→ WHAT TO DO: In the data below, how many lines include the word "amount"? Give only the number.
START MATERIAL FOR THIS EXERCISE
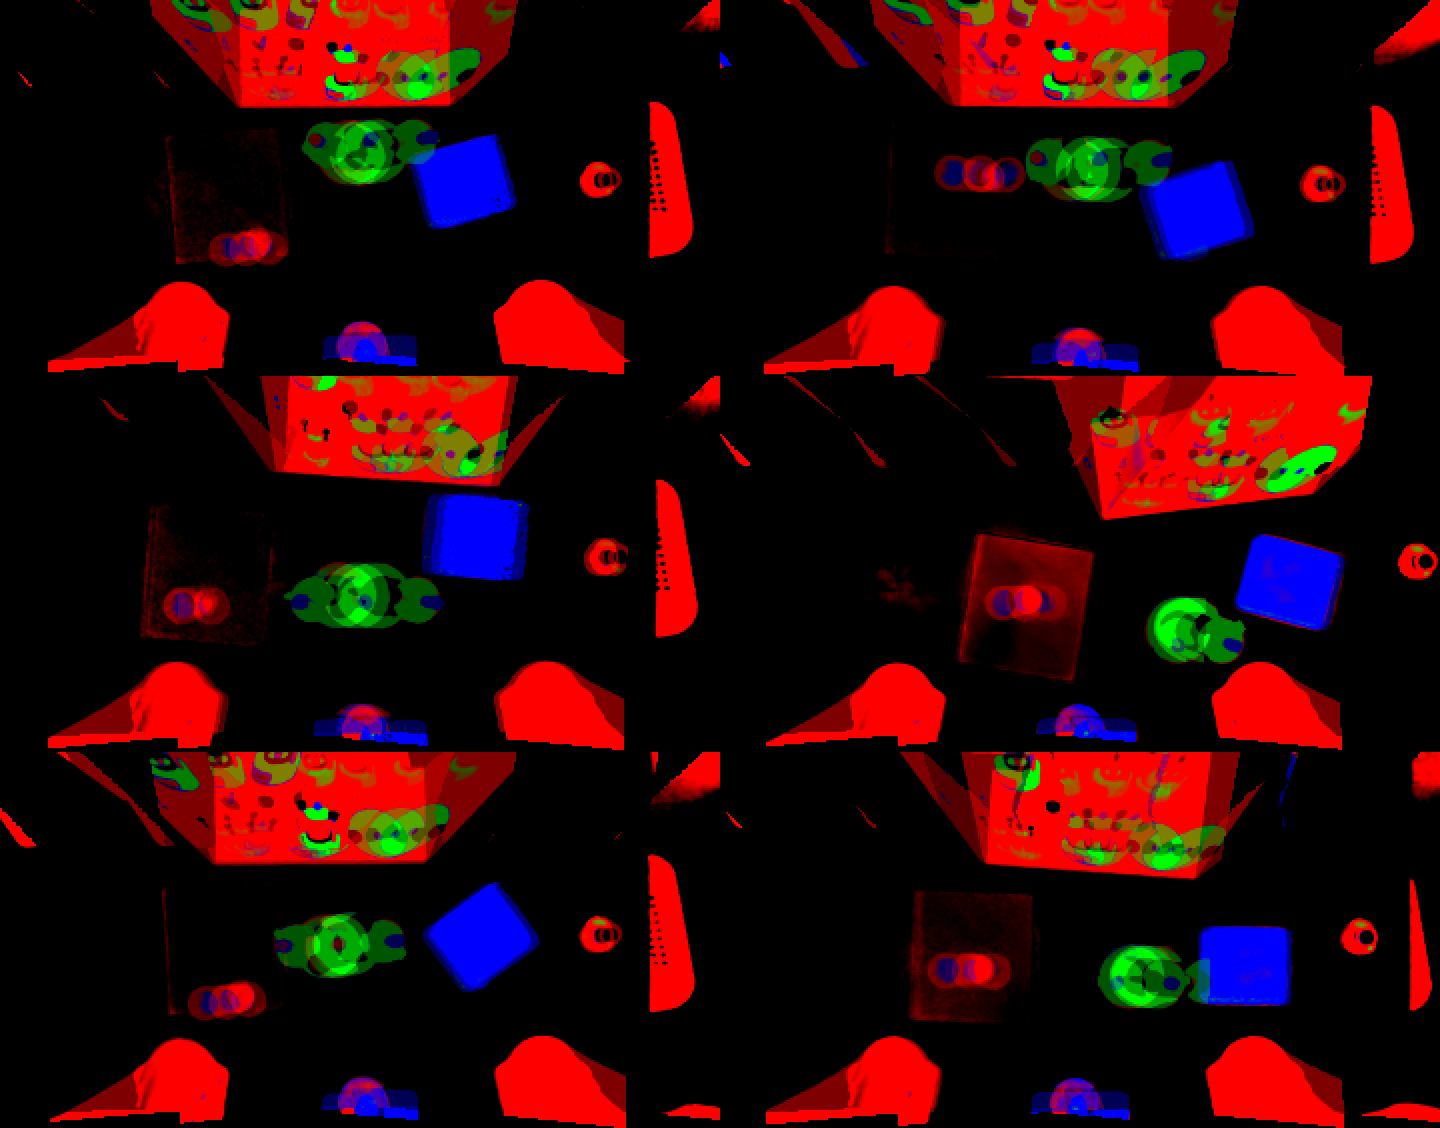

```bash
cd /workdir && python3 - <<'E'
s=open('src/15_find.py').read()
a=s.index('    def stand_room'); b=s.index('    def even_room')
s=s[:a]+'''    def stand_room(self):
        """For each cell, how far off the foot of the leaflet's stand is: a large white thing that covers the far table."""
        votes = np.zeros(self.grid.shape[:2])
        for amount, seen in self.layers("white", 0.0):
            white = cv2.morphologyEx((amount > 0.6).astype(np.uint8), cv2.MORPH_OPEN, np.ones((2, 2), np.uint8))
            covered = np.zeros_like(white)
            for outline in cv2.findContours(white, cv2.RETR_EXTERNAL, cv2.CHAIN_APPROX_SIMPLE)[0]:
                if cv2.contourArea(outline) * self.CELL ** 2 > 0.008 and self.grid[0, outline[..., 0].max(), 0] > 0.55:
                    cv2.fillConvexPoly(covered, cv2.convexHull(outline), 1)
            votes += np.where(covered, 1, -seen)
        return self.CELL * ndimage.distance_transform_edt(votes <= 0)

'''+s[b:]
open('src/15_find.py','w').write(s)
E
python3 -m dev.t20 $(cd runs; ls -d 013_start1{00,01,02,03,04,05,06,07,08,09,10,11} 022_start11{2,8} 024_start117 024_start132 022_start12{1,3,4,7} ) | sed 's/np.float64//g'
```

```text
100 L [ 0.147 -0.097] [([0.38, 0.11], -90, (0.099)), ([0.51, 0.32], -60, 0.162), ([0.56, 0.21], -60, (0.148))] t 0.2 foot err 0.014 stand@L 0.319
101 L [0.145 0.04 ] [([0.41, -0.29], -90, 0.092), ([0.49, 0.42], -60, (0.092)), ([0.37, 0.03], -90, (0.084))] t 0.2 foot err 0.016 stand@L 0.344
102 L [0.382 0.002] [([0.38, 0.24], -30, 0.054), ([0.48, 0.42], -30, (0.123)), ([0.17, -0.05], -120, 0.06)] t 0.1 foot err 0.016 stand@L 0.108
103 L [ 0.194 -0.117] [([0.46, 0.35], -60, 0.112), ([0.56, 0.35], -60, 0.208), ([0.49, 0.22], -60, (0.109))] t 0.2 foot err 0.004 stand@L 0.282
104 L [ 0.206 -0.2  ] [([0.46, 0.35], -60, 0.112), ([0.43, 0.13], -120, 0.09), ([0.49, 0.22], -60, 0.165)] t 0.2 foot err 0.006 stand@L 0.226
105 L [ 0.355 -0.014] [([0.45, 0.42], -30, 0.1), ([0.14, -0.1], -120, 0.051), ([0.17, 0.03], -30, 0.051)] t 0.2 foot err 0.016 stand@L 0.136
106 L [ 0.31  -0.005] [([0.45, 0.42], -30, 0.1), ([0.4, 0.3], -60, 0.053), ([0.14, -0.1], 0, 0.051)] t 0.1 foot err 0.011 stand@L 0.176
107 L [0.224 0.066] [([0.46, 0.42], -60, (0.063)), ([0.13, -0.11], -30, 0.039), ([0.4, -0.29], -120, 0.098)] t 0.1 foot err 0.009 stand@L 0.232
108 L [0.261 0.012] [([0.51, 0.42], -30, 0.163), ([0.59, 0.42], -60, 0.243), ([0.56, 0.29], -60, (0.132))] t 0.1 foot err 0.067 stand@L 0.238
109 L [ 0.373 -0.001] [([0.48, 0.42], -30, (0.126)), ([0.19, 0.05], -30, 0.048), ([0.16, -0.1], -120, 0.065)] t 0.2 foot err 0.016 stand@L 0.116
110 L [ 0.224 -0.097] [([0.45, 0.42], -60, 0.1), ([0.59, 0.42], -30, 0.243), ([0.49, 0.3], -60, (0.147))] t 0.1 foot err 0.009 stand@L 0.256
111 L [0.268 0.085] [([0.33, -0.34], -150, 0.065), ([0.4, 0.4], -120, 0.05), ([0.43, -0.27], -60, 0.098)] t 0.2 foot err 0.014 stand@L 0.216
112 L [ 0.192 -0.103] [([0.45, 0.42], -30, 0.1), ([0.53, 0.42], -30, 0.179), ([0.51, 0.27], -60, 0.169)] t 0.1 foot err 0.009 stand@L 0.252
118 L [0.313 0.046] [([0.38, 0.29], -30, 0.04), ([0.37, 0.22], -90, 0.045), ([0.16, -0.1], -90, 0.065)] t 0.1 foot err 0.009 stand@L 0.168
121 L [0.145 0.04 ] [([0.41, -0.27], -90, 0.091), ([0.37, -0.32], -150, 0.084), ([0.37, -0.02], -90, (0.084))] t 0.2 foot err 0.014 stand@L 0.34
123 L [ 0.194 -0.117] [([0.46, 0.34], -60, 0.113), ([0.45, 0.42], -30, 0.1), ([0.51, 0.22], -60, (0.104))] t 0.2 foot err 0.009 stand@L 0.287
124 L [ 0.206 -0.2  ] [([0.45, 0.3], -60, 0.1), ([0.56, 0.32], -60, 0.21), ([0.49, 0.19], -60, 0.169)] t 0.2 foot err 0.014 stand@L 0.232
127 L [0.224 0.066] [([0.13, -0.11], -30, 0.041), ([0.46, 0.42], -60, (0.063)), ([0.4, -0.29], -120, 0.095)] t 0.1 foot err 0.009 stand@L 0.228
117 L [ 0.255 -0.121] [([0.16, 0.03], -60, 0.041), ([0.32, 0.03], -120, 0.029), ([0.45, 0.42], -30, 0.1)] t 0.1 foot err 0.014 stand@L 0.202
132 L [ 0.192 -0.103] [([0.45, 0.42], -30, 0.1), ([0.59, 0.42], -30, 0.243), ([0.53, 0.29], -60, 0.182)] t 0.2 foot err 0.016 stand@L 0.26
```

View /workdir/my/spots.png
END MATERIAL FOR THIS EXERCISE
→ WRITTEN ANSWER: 2